STATE OF WASHINGTON, No. 72145-3-1

Respondent,

UNPUBLISHED OPINION

J.A.M.M. DOB: 04/18/2000,

Appellant. ) FILED: June 8, 2015

Schindler, J. — J.A.M.M. seeks reversal of his conviction for rape of a child in

the first degree. J.A.M.M. contends the court erred in admitting child hearsay

statements the victim made to his mother and a child interview specialist. We disagree,

and affirm.

FACTS

In July 2012, five-year-old K.R. went to stay at his paternal grandparents' house

in Everett for a week or two while his mother A.H. was out of town. The grandparents'

12-year-old son J.A.M.M. lived with K.R.'s grandparents.

After returning home, A.H. noticed K.R. was acting "more emotional" than

normal. At the time, A.H. assumed K.R. was sad because he missed his father. No. 72145-3-1/2

A few days later while the family was getting ready to go swimming, K.R. told

A.H. he needed to tell her something and then burst into tears. A.H. said, "[0]kay,

what's going on." K.R. told A.H. that while he was at his grandparents' house, J.A.M.M.

"made him suck his pee pee." A.H. asked K.R. how it started and what J.A.M.M. had

said to him. K.R. told A.H. that it happened in a bedroom at the grandparents' house

and J.A.M.M. told K.R. not to tell anyone. K.R. told his mother that J.A.M.M. "would

hold his head there and it made him choke." K.R. asked A.H. never to make him go

back to J.A.M.M.'s house again.
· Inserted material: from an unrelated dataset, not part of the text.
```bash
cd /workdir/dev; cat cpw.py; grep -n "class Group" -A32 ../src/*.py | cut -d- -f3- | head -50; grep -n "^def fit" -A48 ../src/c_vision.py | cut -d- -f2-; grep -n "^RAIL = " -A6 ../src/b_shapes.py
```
A.H. called the police.

In August, K.R. met with child interview specialist Gina Coslett at Dawson Place

Child Advocacy Center. When Coslett asked K.R. what he was there to talk to her

about, he said, "I don't remember." Coslett asked K.R. if he did not remember or if he

did not want to talk about it. K.R. told Coslett he did not want to talk about it because it

was "a hard question."

Three weeks later, K.R. met with Coslett again. When Coslett asked K.R. what

he was there to talk to her about, he said J.A.M.M. "made me suck his peepee." K.R.

told Coslett that it happened in J.A.M.M.'s room and that J.A.M.M. closed the door and

blocked it with a suitcase. K.R. said it happened "more than one time" and J.A.M.M.

threatened to hurt K.R. if he told anyone. Coslett asked K.R. if J.A.M.M. "want[ed] you

to touch [any] other part of his body" or if J.A.M.M. "put his peepee on any other part of

your body." K.R. said he did not.

The State charged J.A.M.M. in juvenile court with child molestation in the first

degree and rape of a child in the first degree. No. 72145-3-1/3

The parties agreed to combine the competency, child hearsay, and fact-finding

hearings. K.R., A.H., child interview specialist Gina Coslett, and Snohomish County

Sheriff's Office Detective Steven Martin testified. The court admitted into evidence the

transcripts of Coslett's interviews with K.R.

The court entered detailed findings of fact and conclusions of law. The court

found K.R. was competent to testify and the hearsay statements he made to A.H. and

Coslett met "all nine of the Ryan[1] factors." The court conluded that "[w]ith regard to

time, content and circumstances the child hearsay statements made in this case show

sufficient indicia of reliability to be admissible."

The court found J.A.M.M. guilty of child molestation in the first degree and rape

of a child in the first degree. The court granted the State's motion to dismiss the child

molestation count and imposed a standard range disposition of 15 to 36 weeks in the

custody of the Juvenile Justice and Rehabilitation Administration.

ANALYSIS

J.A.M.M. contends the court erred in ruling the hearsay statements K.R. made to

his mother and the child interview specialist were admissible under RCW 9A.44.120 and

State v. Ryan, 103 Wn.2d 165, 691 P.2d 197 (1984).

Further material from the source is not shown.